Commenting on Domain’s 2018 half-year financial results, Domain executive chairman Nick Falloon said: “Domain has today reported a pleasing first stand-alone result, with pro forma EBITDA growth of 8.7% and a strong underlying performance. It demonstrates the strength of Domain as a separately listed company and the ongoing success of its strategy.”
The company reported revenue of $112.7 million and a net loss after tax of $3.4 million (including significant items).
Pro forma results (excluding significant items) were revenue of $183.3 million up 12.5%, EBITDA of $56.8 million up 8.7% and net profit after tax of $24.7 million down 8.1%.

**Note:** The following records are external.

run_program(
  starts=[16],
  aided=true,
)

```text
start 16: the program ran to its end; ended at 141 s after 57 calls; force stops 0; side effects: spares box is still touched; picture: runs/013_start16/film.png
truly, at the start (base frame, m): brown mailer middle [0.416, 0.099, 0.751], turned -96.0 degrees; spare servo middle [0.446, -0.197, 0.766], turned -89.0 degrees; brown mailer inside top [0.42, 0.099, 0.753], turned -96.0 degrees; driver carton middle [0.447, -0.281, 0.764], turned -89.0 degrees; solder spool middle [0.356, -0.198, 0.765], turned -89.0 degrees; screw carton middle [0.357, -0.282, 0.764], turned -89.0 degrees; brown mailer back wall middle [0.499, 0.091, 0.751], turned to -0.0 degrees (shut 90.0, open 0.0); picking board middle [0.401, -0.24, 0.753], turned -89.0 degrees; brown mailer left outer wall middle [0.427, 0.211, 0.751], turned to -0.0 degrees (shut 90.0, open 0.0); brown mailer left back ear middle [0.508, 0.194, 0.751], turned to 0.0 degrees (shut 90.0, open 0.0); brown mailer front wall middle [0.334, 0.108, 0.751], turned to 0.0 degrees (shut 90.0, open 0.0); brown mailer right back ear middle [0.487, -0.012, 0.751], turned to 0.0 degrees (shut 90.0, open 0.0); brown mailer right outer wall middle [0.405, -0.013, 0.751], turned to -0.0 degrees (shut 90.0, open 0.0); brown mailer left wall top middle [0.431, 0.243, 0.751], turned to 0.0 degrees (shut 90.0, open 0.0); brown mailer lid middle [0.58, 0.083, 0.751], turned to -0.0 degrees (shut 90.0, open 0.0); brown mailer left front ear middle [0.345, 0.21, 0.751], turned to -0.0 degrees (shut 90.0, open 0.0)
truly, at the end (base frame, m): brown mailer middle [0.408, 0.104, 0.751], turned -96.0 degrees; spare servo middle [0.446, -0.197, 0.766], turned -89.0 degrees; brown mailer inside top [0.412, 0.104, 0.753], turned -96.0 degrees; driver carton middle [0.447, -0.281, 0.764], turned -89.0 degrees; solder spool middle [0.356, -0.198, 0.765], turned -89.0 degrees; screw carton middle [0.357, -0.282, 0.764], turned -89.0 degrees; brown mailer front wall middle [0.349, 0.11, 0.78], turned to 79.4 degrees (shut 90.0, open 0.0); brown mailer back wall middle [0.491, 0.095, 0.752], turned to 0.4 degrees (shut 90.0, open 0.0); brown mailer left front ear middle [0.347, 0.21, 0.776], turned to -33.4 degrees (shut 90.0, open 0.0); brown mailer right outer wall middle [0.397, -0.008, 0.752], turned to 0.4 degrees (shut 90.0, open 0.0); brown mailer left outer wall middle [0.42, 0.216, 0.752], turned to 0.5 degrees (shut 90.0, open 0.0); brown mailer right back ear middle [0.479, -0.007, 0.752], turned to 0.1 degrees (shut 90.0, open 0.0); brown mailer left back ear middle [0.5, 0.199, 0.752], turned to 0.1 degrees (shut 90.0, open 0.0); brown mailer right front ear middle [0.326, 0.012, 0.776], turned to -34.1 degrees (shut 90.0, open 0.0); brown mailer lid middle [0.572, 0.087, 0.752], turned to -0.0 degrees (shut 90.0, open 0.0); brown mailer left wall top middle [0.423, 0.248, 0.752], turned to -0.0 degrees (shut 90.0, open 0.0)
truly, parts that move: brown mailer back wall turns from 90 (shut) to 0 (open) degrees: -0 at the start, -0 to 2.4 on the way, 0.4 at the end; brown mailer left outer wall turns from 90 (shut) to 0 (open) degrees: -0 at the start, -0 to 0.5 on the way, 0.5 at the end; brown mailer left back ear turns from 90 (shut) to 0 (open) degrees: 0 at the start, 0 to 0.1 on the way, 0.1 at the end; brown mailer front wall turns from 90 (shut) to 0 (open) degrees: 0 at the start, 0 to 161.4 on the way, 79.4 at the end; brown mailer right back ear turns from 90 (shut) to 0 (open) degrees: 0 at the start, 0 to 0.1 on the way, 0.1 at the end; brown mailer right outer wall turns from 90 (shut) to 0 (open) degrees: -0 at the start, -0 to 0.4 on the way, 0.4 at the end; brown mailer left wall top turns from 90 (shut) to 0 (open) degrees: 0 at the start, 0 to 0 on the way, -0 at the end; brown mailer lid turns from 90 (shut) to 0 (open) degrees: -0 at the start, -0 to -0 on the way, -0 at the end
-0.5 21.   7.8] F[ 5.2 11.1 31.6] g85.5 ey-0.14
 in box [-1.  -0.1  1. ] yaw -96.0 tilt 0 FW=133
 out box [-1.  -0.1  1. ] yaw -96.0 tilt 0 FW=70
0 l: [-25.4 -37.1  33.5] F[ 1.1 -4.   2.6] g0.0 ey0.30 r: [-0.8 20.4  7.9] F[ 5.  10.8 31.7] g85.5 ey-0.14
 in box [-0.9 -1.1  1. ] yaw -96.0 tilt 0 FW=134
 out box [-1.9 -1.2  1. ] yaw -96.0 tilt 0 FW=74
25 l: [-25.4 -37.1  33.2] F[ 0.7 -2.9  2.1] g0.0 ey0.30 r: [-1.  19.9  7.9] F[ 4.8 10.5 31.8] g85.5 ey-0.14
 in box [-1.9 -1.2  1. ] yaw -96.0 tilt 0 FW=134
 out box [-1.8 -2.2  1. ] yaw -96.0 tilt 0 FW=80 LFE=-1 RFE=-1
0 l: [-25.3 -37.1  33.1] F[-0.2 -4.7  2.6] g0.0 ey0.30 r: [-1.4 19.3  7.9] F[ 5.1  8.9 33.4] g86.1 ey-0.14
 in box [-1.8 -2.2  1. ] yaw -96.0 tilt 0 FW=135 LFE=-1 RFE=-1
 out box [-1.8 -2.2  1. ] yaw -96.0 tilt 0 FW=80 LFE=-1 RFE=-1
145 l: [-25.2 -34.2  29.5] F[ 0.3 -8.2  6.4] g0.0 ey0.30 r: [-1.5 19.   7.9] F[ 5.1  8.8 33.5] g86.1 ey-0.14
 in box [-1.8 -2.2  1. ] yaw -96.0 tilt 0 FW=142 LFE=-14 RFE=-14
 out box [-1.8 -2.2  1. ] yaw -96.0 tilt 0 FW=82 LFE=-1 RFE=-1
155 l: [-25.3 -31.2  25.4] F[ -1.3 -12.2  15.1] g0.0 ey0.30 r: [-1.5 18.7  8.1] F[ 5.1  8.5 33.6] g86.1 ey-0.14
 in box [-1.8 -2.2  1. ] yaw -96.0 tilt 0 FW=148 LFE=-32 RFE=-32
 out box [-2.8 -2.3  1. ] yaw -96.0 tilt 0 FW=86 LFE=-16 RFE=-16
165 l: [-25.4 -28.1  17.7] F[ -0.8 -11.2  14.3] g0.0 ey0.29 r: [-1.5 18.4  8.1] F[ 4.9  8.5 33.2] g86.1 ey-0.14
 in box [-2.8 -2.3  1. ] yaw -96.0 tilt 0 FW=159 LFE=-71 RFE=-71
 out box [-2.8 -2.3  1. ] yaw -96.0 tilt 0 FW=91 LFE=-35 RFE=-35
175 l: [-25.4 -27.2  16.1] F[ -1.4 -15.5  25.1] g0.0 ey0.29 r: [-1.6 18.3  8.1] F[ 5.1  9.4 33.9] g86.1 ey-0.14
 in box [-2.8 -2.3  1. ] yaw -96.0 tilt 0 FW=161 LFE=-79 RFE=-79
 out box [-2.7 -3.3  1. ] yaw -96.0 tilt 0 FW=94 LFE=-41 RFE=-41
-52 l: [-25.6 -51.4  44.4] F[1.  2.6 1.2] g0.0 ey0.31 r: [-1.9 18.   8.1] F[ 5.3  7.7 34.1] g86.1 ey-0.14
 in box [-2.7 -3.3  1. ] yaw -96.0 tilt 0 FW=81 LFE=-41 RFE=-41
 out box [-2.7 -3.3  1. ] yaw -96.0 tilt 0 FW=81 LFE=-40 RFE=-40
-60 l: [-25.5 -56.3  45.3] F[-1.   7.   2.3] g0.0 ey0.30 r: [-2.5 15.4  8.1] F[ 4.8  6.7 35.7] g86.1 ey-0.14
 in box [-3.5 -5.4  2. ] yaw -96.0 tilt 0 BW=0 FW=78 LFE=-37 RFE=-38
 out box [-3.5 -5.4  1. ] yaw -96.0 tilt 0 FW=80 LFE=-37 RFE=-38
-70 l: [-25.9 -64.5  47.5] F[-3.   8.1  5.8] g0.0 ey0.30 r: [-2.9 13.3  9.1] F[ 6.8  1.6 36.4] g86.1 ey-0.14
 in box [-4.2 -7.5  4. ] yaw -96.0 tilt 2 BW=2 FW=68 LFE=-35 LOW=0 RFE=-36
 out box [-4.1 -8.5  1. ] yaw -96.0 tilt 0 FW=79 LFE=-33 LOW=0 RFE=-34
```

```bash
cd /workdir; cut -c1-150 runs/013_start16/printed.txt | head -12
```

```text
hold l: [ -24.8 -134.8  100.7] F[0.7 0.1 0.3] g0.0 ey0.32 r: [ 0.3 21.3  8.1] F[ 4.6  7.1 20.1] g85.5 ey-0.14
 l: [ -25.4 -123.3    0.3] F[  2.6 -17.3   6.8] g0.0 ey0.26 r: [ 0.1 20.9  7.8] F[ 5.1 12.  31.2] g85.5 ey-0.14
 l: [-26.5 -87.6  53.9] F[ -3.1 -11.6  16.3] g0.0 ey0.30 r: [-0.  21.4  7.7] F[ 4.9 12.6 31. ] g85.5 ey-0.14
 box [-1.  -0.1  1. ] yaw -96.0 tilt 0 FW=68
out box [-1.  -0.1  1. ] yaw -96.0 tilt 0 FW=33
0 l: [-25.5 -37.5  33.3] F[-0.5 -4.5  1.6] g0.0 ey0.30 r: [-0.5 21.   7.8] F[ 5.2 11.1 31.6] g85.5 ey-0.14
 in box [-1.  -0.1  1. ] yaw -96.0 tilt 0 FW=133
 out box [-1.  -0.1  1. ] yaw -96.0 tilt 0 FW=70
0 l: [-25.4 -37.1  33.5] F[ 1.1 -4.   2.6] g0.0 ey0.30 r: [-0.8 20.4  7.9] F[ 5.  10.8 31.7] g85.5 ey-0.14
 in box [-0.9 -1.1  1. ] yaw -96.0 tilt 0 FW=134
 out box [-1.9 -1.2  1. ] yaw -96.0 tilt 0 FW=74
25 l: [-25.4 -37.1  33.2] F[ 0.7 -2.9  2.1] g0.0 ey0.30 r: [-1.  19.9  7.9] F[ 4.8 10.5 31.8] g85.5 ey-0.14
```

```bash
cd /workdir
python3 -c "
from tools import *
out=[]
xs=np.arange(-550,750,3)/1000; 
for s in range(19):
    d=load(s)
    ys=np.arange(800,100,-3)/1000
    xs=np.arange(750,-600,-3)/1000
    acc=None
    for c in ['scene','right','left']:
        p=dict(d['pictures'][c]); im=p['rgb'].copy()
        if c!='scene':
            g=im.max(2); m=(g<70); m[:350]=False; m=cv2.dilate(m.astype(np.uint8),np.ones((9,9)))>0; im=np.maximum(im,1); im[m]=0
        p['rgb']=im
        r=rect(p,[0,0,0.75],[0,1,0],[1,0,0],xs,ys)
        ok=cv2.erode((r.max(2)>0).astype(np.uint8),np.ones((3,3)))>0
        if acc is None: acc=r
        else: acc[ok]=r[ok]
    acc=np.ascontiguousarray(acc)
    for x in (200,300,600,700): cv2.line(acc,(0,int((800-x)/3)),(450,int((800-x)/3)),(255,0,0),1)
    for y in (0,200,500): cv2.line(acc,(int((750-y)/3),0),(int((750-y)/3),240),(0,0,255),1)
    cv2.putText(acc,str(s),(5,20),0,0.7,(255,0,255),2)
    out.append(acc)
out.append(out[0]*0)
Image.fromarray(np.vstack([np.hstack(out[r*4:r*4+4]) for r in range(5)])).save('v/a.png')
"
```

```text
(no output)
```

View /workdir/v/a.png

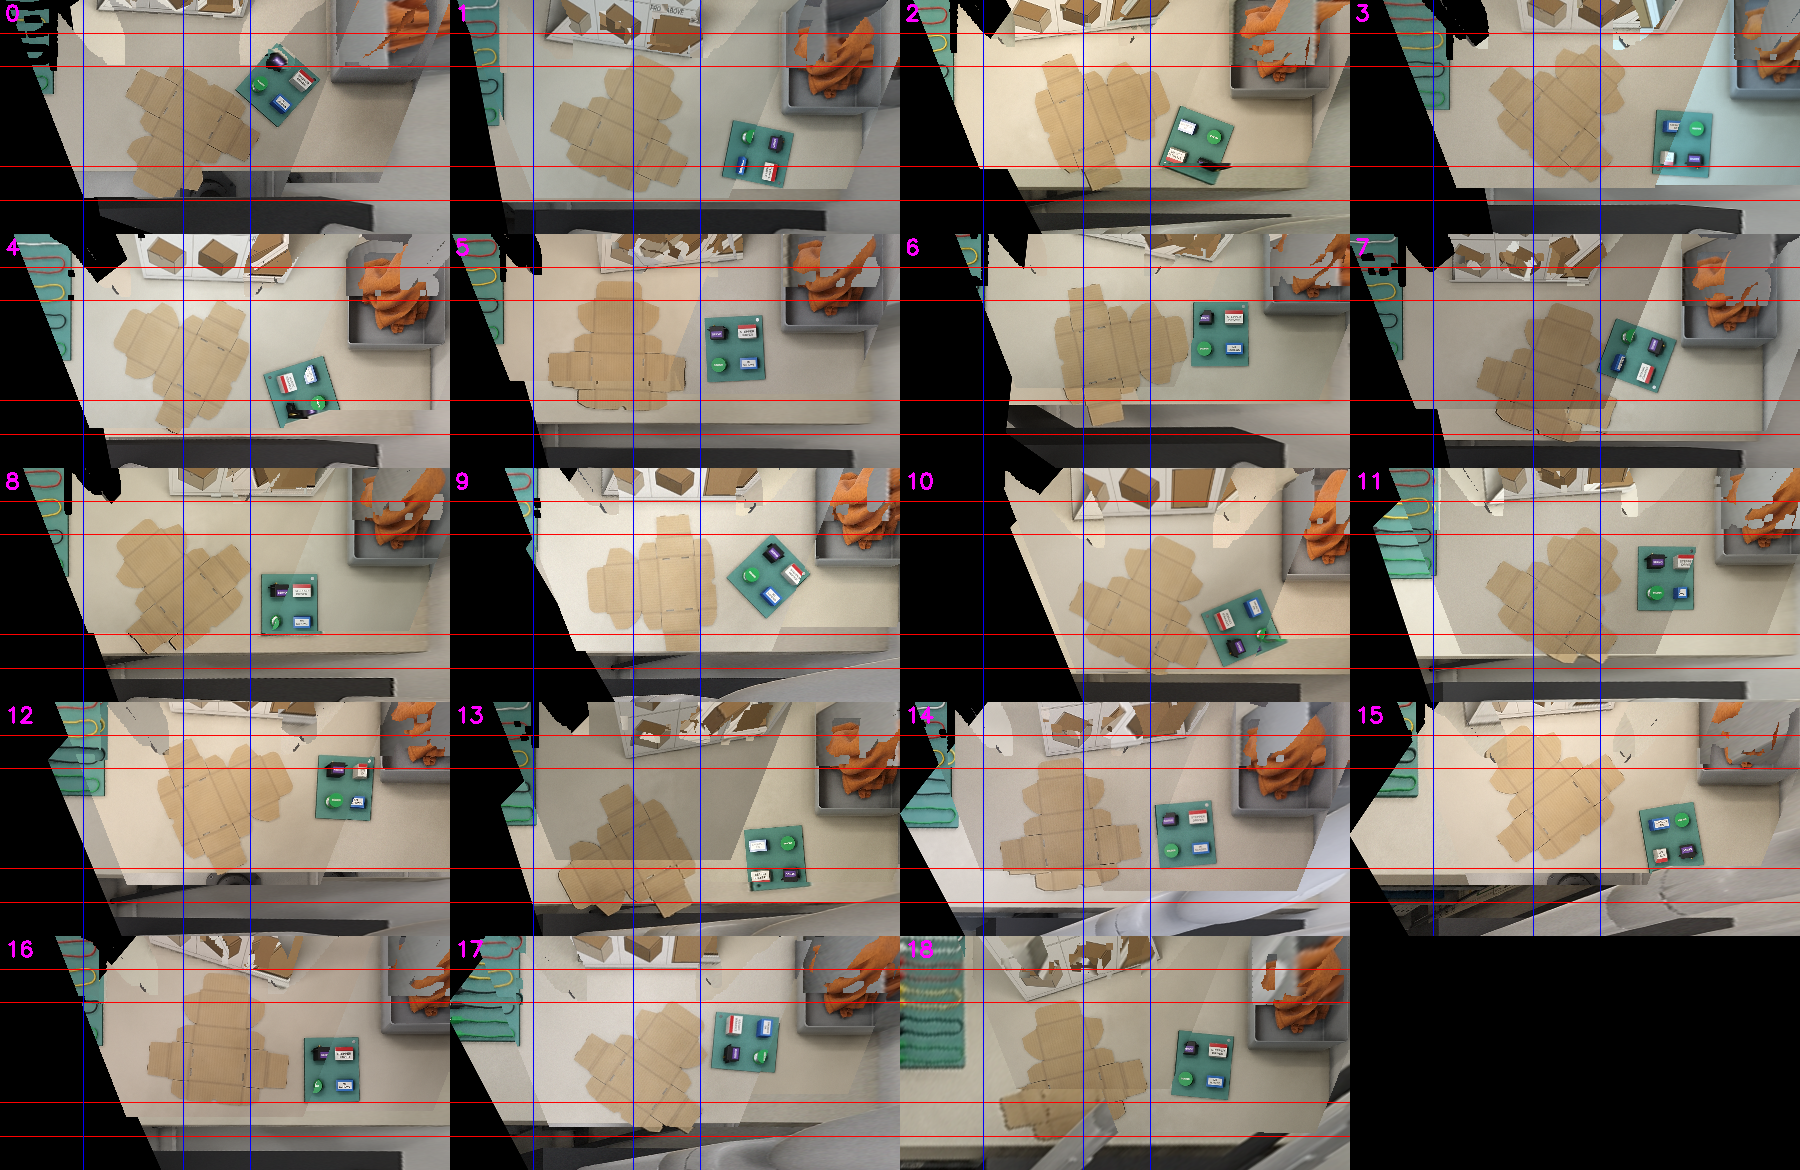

“Having stepped in as executive chairman [after the sudden departure of Antony Catalano], I can attest to the bench strength of the entire Domain team and their passion, skill and commitment. The business is in great shape with strong underlying momentum,” said Falloon.
“I’m pleased to say the global search is under way for a new CEO. We are searching for an individual who will take Domain through its next stage of growth. We expect the new leader to have execution discipline and relevant experience in driving a growth business and building a great culture. The calibre of the candidates that we are attracting is truly impressive, befitting Domain’s position as a leading real estate media and technology business.”
Falloon added: “Domain continues to make excellent progress in delivering on its strategy through its intense customer focus and cutting-edge product development. During the first half, achievements included:
• Continued expansion in relative market share to more than 95% of listings and more than 90% of agents
• Continued strong growth in Domain app downloads to 6.1 million with an 18% uplift in app launches
• 21% growth in residential mobile enquiries and 82% growth in CRE enquiries from our large premium audiences
• 19% growth in core digital revenue underpinned by 24% growth in residential depth, and strong Commercial and Developer revenue
• The launch of Domain Loan Finder and Domain Insure, with a 91% increase in transactions revenue from existing and new businesses.
“Print revenue declined 11.6% and Print EBITDA declined 25.4%. This performance reflects ongoing structural decline, with some offset from cost initiatives,” Falloon said.
“Cost initiatives delivered a 6% reduction in expenses year-on-year. There are further cost opportunities in printing and distribution efficiencies.”
Meanwhile, Domain shares jumped 13¢ or 4.5% to $3.00 after a conference call with analysts and executives presented an upbeat picture about Domain’s opportunity to expand in Queensland, where it lags competitors, reports The AFR’s Aaron Patrick.